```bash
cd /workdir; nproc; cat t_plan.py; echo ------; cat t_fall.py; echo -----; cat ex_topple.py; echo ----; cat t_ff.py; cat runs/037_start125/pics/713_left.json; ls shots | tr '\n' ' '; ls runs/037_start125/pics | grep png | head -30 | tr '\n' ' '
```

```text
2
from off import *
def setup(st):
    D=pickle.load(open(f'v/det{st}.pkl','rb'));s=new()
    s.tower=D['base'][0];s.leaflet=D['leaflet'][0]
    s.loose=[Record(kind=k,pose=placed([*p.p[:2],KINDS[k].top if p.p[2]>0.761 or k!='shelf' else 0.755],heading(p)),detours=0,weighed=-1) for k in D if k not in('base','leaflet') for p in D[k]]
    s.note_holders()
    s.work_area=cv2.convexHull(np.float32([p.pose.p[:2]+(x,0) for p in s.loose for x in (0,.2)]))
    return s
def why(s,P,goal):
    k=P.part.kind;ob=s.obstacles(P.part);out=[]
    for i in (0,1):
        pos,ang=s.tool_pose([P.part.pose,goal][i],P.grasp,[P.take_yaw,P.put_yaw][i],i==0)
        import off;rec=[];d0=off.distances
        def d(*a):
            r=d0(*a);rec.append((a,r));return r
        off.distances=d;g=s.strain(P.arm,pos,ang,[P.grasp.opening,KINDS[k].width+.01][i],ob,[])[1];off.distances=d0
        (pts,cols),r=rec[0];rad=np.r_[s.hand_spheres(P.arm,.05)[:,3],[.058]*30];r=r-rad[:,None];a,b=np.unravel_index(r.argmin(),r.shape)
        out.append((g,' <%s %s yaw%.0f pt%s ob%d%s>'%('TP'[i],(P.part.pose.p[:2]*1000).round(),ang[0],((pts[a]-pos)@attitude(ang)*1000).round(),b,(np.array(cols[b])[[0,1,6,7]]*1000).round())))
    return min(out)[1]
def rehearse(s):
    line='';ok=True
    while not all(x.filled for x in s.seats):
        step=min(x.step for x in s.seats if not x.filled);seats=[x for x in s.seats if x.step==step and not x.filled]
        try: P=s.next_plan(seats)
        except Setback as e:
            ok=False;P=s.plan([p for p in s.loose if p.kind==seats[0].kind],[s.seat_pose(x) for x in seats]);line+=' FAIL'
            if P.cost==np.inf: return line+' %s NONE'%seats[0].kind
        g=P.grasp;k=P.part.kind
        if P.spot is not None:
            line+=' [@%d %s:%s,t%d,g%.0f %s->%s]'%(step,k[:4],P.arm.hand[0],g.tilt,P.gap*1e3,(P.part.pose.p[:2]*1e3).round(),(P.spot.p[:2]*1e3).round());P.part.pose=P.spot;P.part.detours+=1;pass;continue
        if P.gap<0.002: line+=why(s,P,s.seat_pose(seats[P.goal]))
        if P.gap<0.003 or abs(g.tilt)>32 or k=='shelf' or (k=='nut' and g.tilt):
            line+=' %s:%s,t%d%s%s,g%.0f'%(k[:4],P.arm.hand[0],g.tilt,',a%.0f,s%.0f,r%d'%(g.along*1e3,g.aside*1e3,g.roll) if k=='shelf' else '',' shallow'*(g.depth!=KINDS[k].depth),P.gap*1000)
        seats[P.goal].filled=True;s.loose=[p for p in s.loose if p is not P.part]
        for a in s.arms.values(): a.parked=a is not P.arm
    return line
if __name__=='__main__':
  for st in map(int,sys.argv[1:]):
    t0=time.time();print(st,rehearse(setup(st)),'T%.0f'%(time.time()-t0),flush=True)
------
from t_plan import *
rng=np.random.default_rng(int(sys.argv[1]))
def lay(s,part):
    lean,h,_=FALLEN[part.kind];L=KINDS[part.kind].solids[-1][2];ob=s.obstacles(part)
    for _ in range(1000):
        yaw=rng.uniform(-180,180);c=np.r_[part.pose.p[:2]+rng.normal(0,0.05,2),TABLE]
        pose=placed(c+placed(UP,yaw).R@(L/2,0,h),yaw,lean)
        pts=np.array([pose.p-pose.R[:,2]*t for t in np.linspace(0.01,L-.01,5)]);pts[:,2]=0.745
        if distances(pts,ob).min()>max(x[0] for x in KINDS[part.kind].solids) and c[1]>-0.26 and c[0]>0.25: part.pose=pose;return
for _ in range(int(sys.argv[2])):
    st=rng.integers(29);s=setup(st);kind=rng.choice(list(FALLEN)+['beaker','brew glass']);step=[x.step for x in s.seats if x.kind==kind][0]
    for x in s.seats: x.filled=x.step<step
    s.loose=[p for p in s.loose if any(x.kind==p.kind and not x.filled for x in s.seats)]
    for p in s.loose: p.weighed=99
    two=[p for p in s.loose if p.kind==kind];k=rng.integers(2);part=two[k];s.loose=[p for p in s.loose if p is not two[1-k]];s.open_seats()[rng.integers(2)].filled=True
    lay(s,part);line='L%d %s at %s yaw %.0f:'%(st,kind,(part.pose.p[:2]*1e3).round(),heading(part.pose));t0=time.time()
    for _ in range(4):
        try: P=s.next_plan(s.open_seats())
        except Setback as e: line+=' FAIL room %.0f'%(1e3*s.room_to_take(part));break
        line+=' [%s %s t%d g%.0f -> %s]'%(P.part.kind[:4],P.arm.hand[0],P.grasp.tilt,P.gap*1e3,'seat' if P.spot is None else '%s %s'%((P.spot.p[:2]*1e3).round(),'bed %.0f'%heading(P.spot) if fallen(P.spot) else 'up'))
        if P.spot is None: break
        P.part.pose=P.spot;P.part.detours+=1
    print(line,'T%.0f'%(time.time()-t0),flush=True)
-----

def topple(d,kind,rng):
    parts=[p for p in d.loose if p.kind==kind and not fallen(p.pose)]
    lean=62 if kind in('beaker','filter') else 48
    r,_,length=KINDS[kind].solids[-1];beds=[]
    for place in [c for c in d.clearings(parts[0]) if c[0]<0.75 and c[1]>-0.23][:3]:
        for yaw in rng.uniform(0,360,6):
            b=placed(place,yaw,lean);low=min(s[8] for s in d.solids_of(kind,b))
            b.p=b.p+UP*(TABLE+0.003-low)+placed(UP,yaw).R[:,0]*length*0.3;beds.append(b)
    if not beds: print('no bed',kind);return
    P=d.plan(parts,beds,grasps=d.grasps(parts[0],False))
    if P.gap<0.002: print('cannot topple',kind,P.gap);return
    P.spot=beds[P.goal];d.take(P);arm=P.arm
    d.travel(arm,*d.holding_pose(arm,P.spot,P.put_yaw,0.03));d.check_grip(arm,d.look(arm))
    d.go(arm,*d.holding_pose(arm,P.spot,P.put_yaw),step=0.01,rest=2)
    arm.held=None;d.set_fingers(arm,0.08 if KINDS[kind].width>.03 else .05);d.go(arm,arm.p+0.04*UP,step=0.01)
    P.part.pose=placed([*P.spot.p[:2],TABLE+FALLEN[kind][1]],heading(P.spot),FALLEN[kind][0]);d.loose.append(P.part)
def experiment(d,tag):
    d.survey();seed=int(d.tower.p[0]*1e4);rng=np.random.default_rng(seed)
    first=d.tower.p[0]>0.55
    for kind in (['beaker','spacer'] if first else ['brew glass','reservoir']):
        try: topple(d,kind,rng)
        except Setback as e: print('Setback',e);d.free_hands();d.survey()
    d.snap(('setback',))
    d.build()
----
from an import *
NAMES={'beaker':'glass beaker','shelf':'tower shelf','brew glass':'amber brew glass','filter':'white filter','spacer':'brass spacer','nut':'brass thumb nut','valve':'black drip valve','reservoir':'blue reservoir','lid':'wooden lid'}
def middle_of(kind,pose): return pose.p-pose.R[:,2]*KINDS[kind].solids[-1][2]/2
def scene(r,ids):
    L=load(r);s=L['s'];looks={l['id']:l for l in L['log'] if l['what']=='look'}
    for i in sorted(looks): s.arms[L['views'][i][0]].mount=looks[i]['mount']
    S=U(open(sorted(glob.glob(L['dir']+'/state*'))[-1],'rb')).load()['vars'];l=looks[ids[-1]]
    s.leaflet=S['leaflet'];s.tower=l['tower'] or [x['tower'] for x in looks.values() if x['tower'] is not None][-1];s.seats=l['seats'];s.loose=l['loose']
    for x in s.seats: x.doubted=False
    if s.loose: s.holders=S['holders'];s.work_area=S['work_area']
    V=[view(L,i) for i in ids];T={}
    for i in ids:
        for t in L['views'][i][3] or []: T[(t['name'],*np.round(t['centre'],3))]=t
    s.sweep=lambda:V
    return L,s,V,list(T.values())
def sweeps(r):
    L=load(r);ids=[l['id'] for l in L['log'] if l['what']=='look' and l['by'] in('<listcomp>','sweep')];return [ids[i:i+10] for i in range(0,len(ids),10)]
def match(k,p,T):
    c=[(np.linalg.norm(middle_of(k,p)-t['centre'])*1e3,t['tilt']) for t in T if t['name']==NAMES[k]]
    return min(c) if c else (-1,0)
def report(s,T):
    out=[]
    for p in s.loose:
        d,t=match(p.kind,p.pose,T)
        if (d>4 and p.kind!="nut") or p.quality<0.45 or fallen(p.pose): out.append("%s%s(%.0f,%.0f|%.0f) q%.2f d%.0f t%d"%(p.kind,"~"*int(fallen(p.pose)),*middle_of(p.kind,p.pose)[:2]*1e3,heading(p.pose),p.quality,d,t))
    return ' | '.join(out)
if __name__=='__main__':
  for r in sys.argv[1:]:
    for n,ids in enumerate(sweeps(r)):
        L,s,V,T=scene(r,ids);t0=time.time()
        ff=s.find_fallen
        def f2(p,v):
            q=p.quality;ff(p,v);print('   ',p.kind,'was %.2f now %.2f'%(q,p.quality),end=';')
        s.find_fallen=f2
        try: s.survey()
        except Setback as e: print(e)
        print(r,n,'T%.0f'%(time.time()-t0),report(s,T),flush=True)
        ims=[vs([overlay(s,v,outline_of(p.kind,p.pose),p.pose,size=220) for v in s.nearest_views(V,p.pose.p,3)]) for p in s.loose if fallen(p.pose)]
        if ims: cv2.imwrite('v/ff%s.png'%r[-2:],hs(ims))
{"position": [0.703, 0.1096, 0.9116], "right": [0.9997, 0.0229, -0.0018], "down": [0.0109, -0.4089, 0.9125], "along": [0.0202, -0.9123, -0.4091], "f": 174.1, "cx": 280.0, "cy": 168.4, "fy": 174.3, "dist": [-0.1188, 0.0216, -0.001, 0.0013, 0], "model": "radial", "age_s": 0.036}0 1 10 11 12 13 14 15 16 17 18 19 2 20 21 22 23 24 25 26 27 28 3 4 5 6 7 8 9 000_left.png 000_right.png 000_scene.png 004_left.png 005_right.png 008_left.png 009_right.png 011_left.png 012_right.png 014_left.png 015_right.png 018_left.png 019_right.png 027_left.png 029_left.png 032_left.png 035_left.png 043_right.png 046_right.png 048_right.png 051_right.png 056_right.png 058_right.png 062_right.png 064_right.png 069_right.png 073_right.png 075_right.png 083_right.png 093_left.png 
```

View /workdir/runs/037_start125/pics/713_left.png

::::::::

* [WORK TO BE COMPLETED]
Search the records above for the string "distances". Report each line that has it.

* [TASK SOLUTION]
        import off;rec=[];d0=off.distances
        off.distances=d;g=s.strain(P.arm,pos,ang,[P.grasp.opening,KINDS[k].width+.01][i],ob,[])[1];off.distances=d0
        if distances(pts,ob).min()>max(x[0] for x in KINDS[part.kind].solids) and c[1]>-0.26 and c[0]>0.25: part.pose=pose;return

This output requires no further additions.